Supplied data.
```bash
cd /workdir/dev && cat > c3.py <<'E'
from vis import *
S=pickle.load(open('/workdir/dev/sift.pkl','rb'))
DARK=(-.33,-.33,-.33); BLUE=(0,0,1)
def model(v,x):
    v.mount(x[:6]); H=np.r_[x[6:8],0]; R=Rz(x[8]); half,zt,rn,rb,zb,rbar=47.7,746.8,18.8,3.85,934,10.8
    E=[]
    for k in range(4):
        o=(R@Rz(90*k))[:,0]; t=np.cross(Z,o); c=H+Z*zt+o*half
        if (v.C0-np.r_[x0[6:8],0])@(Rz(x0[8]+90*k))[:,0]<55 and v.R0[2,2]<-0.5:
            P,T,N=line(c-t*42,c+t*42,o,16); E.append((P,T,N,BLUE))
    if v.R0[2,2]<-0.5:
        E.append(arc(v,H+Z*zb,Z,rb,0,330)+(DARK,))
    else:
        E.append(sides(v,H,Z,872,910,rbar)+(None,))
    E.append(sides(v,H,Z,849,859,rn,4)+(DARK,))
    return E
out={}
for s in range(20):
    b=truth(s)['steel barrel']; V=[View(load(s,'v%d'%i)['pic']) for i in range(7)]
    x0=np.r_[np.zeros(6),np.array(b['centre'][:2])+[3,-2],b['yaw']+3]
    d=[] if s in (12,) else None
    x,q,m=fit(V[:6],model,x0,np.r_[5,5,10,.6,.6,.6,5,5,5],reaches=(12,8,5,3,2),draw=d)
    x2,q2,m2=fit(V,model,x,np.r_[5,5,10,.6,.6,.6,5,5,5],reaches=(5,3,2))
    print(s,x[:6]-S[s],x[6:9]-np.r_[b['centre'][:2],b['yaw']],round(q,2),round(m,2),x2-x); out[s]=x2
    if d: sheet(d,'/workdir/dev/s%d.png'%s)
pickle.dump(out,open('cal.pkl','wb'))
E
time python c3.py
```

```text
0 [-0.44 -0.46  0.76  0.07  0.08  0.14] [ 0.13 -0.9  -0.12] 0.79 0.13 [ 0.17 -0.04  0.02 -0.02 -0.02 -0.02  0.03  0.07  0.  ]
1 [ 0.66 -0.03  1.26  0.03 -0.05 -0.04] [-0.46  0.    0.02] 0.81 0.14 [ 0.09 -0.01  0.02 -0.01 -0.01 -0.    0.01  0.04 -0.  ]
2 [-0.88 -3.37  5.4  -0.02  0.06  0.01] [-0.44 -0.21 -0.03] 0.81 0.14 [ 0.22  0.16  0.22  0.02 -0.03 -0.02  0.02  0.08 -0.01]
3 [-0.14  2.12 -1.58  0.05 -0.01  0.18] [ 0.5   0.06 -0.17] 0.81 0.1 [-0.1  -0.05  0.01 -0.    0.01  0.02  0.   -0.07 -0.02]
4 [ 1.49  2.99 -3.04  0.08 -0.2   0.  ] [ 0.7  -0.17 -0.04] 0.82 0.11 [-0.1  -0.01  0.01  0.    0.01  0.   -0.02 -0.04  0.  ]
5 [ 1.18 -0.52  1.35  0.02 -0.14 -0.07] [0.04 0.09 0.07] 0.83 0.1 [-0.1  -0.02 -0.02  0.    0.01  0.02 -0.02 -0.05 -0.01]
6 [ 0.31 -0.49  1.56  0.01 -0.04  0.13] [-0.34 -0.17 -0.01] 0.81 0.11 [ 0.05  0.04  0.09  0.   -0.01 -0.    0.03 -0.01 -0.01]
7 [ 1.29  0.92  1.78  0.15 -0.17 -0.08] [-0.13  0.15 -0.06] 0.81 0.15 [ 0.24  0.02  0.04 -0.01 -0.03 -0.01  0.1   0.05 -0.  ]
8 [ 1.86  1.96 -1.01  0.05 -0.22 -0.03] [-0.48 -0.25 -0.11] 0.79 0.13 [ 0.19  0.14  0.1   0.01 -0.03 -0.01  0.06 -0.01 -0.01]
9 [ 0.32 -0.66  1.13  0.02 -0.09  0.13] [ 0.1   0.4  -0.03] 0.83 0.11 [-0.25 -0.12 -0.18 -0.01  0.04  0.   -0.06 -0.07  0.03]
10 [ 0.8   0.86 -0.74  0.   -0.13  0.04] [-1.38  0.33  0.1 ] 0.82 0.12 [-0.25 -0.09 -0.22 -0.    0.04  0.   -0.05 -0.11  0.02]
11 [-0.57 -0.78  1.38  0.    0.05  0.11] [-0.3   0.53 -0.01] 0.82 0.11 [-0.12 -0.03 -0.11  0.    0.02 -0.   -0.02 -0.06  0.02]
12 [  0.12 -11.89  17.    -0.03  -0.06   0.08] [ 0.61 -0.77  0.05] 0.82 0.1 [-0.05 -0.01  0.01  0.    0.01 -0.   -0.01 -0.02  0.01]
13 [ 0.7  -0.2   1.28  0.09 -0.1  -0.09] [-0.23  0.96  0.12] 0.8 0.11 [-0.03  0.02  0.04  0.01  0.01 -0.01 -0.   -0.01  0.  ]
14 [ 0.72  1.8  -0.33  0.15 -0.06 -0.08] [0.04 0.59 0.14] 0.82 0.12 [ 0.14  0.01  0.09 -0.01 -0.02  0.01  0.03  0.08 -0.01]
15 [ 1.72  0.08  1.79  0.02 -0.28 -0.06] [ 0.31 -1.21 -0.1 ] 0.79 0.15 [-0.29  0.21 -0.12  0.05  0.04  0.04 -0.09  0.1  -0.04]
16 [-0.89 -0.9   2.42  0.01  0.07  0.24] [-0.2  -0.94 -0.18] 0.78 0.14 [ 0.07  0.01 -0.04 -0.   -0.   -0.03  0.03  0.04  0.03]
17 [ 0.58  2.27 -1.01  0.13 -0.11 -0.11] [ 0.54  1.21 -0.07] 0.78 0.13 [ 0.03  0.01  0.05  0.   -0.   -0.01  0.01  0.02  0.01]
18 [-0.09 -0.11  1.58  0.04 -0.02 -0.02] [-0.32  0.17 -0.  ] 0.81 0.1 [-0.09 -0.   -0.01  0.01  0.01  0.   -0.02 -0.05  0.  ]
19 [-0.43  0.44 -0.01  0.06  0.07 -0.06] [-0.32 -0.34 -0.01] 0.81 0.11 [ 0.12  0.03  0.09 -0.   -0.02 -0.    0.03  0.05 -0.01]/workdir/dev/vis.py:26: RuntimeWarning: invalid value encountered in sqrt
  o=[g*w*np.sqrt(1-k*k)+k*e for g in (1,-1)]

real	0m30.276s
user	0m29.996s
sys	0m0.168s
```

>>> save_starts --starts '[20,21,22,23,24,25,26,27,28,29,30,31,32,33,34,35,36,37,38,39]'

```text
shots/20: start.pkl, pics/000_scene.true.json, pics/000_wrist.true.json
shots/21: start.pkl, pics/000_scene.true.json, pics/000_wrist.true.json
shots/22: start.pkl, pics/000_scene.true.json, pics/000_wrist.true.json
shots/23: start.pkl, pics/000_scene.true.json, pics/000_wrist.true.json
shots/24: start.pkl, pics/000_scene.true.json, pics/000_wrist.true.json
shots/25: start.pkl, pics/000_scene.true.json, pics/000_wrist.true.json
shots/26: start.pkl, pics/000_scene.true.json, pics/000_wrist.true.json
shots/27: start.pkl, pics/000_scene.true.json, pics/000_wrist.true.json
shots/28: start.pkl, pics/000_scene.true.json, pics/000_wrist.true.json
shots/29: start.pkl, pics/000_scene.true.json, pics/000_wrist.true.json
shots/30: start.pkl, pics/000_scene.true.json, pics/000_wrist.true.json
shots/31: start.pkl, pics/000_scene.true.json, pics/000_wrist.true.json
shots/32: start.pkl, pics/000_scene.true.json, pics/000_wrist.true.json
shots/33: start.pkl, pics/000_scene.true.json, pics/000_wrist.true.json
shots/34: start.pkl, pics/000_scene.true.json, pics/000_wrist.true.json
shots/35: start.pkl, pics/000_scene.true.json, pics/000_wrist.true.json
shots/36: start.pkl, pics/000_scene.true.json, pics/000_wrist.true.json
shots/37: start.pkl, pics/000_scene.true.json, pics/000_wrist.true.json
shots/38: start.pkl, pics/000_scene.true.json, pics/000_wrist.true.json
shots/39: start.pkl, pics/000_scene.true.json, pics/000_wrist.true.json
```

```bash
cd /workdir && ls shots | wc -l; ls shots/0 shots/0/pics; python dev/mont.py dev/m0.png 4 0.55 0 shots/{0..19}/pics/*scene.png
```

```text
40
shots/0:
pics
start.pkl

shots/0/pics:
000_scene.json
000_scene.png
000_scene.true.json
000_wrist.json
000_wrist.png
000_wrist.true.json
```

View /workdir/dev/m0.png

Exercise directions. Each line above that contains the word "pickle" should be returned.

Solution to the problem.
S=pickle.load(open('/workdir/dev/sift.pkl','rb'))
pickle.dump(out,open('cal.pkl','wb'))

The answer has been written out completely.